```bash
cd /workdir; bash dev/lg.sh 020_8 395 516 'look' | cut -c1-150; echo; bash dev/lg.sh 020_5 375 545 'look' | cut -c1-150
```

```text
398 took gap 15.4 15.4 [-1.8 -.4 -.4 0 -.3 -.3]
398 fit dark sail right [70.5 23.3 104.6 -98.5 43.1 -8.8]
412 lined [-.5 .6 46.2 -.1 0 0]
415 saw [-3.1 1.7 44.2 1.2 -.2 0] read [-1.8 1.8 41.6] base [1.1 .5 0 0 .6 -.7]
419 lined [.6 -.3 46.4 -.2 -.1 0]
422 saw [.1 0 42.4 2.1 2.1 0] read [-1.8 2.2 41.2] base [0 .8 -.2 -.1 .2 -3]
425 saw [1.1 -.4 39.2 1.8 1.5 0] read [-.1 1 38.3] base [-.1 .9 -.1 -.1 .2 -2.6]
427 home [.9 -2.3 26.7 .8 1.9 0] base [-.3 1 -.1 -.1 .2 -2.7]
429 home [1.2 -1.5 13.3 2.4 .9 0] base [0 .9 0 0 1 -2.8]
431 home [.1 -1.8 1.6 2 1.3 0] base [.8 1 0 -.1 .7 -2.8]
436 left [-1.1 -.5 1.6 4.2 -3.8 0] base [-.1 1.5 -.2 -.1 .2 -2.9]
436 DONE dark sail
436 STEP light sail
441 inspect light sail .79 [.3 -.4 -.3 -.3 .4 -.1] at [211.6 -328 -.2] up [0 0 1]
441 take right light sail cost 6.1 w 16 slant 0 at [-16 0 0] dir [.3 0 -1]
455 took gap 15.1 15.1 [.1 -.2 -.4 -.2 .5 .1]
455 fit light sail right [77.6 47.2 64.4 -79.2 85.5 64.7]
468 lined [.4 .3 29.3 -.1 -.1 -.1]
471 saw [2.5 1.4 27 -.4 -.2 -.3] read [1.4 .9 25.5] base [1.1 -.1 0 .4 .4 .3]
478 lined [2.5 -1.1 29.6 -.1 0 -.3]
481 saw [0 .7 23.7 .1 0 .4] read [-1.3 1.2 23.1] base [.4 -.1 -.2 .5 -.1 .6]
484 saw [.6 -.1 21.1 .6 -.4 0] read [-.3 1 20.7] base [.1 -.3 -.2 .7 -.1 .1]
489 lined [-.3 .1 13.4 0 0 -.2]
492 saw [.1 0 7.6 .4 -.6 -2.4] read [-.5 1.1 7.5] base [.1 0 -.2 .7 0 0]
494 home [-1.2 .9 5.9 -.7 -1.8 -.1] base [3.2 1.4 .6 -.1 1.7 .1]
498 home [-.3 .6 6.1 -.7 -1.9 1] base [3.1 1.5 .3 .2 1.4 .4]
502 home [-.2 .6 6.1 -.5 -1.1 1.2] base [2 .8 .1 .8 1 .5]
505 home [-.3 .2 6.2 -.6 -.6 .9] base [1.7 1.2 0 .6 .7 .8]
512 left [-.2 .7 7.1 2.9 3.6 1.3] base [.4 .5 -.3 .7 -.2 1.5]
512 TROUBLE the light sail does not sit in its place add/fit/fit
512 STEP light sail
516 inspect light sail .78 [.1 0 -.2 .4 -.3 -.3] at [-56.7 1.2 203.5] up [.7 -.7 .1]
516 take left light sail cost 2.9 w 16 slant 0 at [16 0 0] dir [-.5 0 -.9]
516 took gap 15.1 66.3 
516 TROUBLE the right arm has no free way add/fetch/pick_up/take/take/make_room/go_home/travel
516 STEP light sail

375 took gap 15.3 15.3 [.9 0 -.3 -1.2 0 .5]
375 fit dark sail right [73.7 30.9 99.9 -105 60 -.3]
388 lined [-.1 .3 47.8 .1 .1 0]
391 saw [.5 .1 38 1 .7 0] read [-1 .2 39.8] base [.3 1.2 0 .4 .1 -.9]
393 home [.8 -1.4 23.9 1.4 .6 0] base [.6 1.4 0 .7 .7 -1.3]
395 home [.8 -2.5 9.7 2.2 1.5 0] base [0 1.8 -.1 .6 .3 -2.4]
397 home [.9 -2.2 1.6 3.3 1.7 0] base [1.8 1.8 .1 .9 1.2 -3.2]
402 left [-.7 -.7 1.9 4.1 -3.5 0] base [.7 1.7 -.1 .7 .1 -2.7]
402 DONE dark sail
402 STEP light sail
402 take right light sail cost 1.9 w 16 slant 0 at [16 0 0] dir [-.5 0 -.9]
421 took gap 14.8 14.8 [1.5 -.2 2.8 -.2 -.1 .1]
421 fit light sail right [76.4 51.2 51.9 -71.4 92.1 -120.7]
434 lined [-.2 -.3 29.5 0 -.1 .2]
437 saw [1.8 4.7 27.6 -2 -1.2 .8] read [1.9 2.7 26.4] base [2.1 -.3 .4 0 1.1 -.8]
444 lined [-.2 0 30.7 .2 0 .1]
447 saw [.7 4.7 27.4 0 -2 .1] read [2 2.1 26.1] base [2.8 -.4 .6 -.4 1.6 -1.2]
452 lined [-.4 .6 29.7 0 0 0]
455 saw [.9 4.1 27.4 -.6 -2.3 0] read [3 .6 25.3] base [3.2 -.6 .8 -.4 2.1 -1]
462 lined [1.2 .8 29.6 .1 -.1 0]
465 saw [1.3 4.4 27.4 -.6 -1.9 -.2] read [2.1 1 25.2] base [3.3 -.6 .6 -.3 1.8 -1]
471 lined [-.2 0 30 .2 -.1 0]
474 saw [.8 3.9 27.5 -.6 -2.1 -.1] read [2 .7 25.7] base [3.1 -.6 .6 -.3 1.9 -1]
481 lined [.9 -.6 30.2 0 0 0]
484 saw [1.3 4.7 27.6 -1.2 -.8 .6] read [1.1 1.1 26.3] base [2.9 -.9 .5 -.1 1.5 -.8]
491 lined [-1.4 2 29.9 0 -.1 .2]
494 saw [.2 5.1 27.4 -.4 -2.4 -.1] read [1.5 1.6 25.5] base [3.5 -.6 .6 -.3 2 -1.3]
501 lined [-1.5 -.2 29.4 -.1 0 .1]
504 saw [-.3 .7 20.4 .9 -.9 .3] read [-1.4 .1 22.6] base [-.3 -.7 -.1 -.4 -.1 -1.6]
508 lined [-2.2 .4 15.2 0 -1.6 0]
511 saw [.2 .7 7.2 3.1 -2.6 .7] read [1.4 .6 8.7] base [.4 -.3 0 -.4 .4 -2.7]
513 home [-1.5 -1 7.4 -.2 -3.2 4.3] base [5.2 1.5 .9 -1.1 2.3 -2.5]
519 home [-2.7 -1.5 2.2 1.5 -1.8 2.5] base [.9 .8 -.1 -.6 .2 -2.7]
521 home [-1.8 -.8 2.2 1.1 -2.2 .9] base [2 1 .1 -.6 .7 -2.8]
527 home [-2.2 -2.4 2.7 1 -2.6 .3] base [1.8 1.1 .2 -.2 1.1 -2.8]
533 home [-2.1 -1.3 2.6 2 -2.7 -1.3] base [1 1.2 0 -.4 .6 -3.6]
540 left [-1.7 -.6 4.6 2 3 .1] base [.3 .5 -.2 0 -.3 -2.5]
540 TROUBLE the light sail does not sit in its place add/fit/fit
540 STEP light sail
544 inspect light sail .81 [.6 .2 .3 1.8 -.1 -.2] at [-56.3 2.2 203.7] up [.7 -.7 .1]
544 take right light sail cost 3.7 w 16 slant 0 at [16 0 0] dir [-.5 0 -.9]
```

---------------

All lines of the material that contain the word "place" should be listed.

512 TROUBLE the light sail does not sit in its place add/fit/fit
540 TROUBLE the light sail does not sit in its place add/fit/fit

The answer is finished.